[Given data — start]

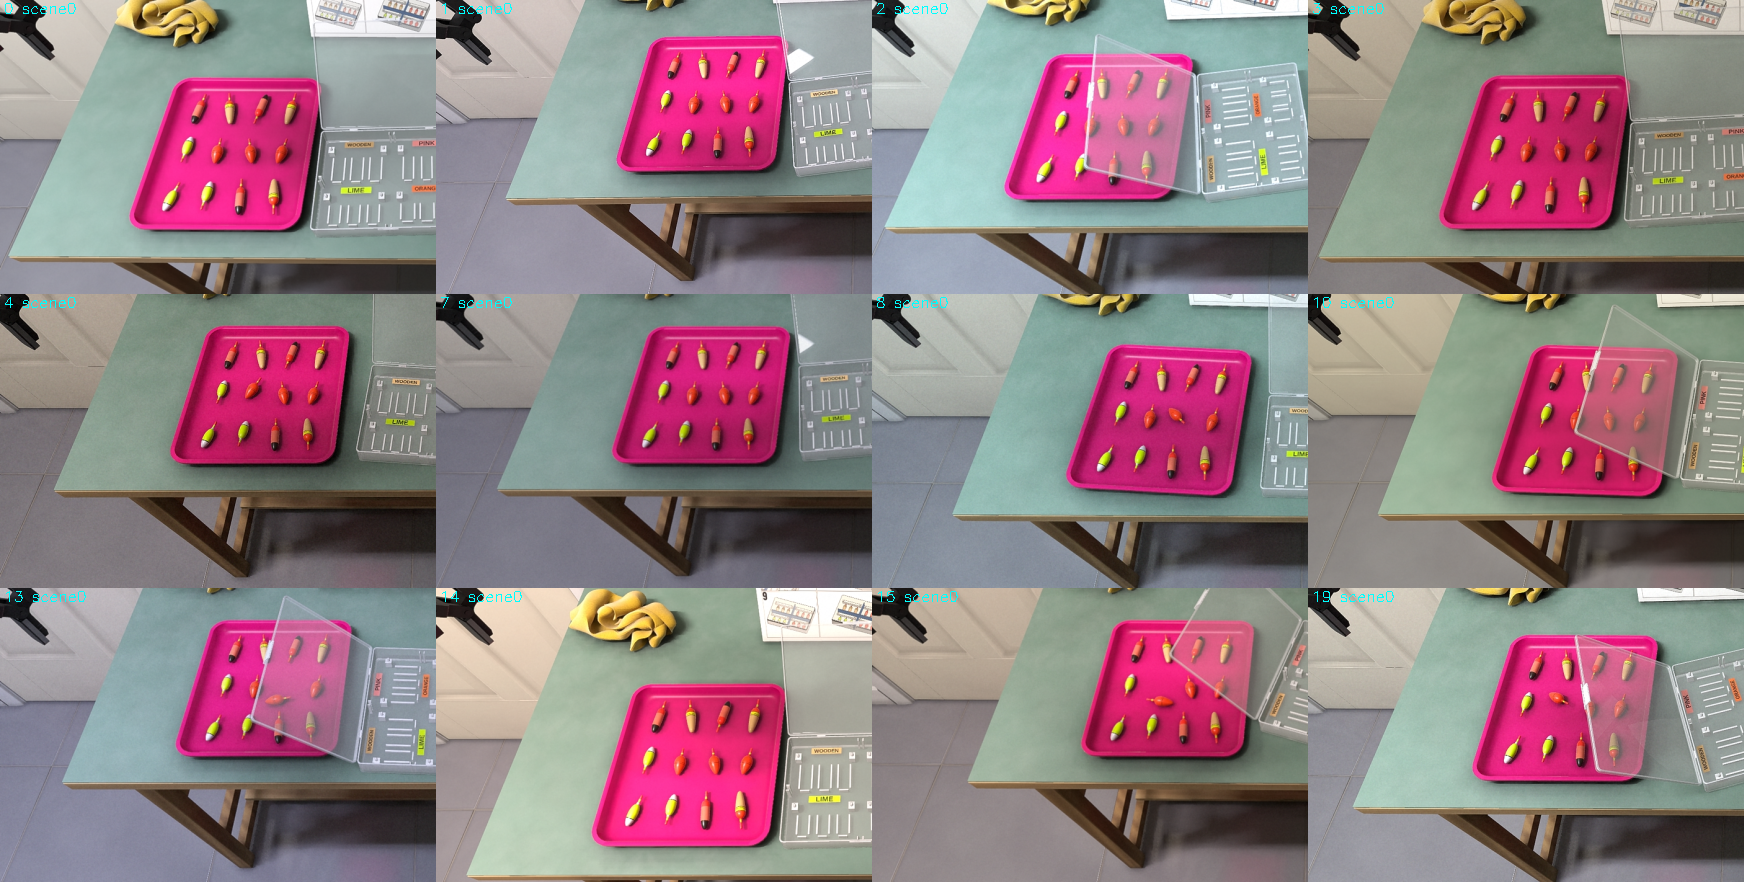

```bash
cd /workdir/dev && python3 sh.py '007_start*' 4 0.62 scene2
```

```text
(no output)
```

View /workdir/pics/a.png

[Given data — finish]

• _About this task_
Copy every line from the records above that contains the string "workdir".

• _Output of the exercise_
cd /workdir/dev && python3 sh.py '007_start*' 4 0.62 scene2
View /workdir/pics/a.png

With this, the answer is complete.